Background information
- Birth name: Bert Olav Holmquist
- Born: 15 November 1936 Skellefteå, Sweden
- Died: 26 March 2020 (aged 83)
- Genres: Jazz
- Occupation: Musician
- Instrument: Trombone

= Olle Holmquist =

Swedish musician (1936–2020)

Bert Olav Holmquist (15 November 1936 – 26 March 2020) was a Swedish trombonist who was active in the European music scene since the 1960s. Holmquist was born in Skellefteå. A self-taught musician, he began his career in a Swedish armed forces band (I20). He began playing tuba, then switched to valve trombone, and then to slide trombone. As a freelance musician, he worked for the Swedish Radio big band in 1963 but continued to freelance throughout the 1960s. During this period, he often worked with Björn Ulvaeus and Benny Andersson, who were later members of ABBA. He also worked regularly with American musician Quincy Jones.
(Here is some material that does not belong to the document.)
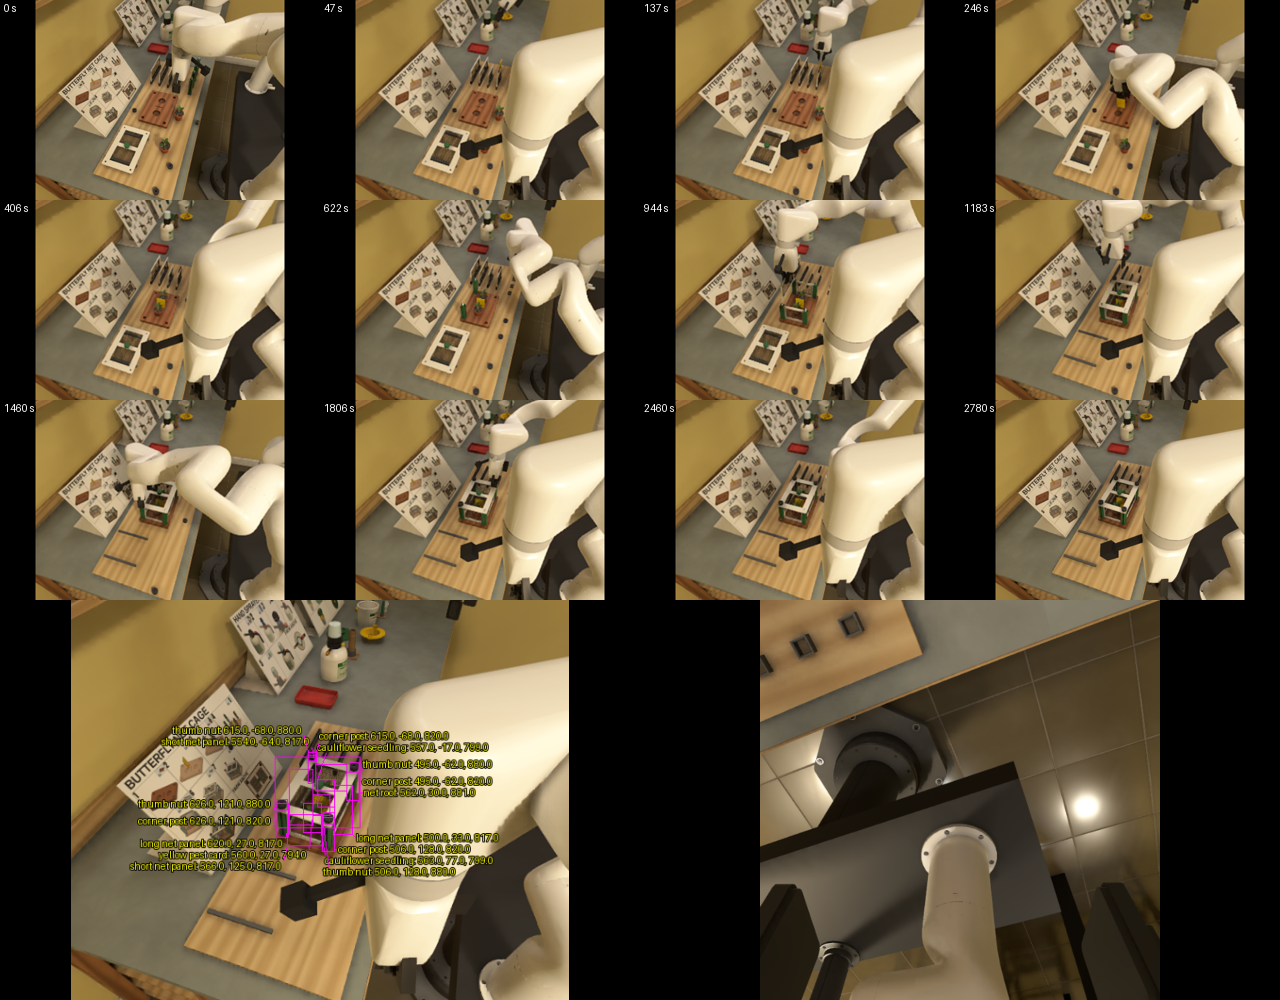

In 1971, Holmquist joined the Swiss Radio big band, and in 1976 he moved to Berlin as a member of the RIAS (Radio in the American Sector) big band. In 1978, he became a member of the James Last Orchestra, a position he held until 2013. He performed with Kai Warner, Freddy Quinn, Jerry Lewis, The Manhattan Transfer, and Lill Lindfors.

Holmquist died on 26 March 2020, after suffering from COVID-19 and Alzheimer's disease.